Я сразу налил себе второй бокал и выпил его залпом. И после этого точь-в-точь все повторилось: наступила темнота, я превратился сначала в дерево, потом в бумагу, писателя, издателя, книгу и читателя. Все происходило с захватывающей и головокружительной быстротой. Потом опять стало светло, и опять все завершилось. Я повторил процесс еще трижды, пока кувшин не опустел, но еще в предпоследний раз возникло некое отвращение и даже тошнота, как будто я слишком долго катался на карусели. Поэтому я ограничился одним кувшином, махнул официанту, расплатился и вышел из заведения, широко расставляя ноги.
Но, мои дорогие друзья, это книжное вино, похоже, содержало в себе силу не только в смысле смены образов, но и с точки зрения алкоголя. Или это было отравление дымом после посещения дымительной? Наверное, все же и то, и другое. К тому же я весь день ничего не ел и из-за этого плохо держался на ногах. Мне непременно следовало основательно подкрепиться.
Всего в нескольких шагах от меня располагалась кофейня, которая мне сразу показалась знакомой, как только я переступил порог.
Ну, конечно, это была та маленькая безымянная кофейня, в которой я тогда в первый (и в последний) раз ел бутерброд с пчелами! Здесь я познакомился с коварным литагентом Клавдио Гарфенштоком, который самым изощренным образом свел меня с Фистомефелем Смейком и в некоторой степени способствовал тому, что меня бросили в лабиринт Книгорода.

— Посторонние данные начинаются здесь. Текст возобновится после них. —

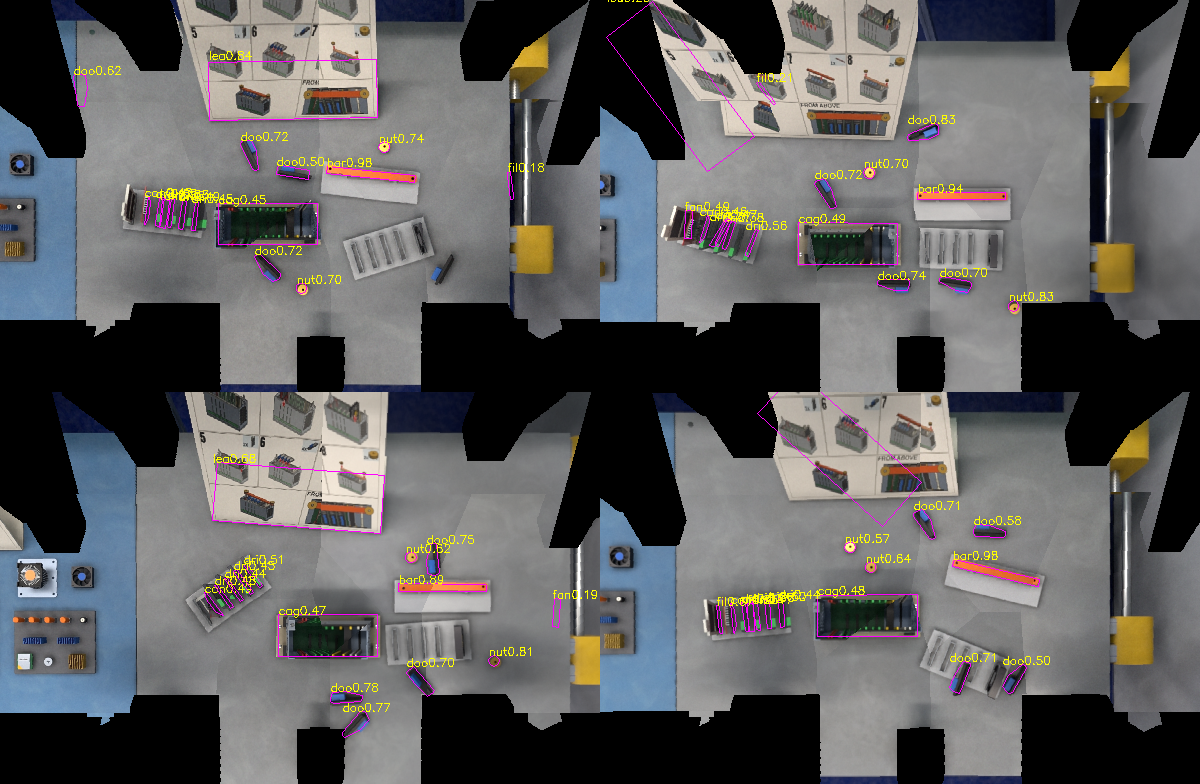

Я невольно сделал шаг назад, но потом все же вошел в кофейню. Запахи еды были слишком заманчивы, а мое чувство голода – слишком велико! Вообще-то это было самое обычное заведение, такое же, как и множество других, несмотря на то что именно отсюда в прошлый раз начались все мои беды. Казалось, время здесь остановилось. Кофейня выглядела точно так же, как две сотни лет тому назад: неоштукатуренные стены из кирпича, полки с дешевыми книгами из современного раритета, которые можно было читать за простыми деревянными столами во время еды. Та же самая старая стойка с висящей над ней большой грифельной доской, на которой цветным мелом было написано меню. Здесь по-прежнему предлагались все те же простые, но традиционные для Книгорода блюда и напитки, как и в прежние времена: «Чтивный кофе» и кекс «Пэрла да Гано», паштет «Принц Хладнокров» или купаты «Кайномац». Ах, да, и конечно, бутерброд с пчелами! Это было трогательно! Я был готов поспорить, что даже надпись мелом за две сотни лет не изменилась.
Я опасался, что мои намерения придерживаться последовательной диеты были похоронены еще в дымительной вместе с моим рассудком, так как сейчас дамбу прорвало. Я съел три порции купатов, две порции паштета «Принц Хладнокров», хлеб с тимьяном и плавленым сыром «Мидгард», четыре куска разного рода пирогов со сливками, каждый из которых был назван именем какого-либо литератора. От бутерброда с пчелами я на этот раз отказался по вполне понятным причинам, о мои понятливые друзья! Кроме того, я взял большой пакет печенья «Локон поэта» с собой в дорогу и вышел на улицу. Ведь вечер, решил я, хорошо подкрепившись, вообще-то только начался! Теперь я опять хотел пить.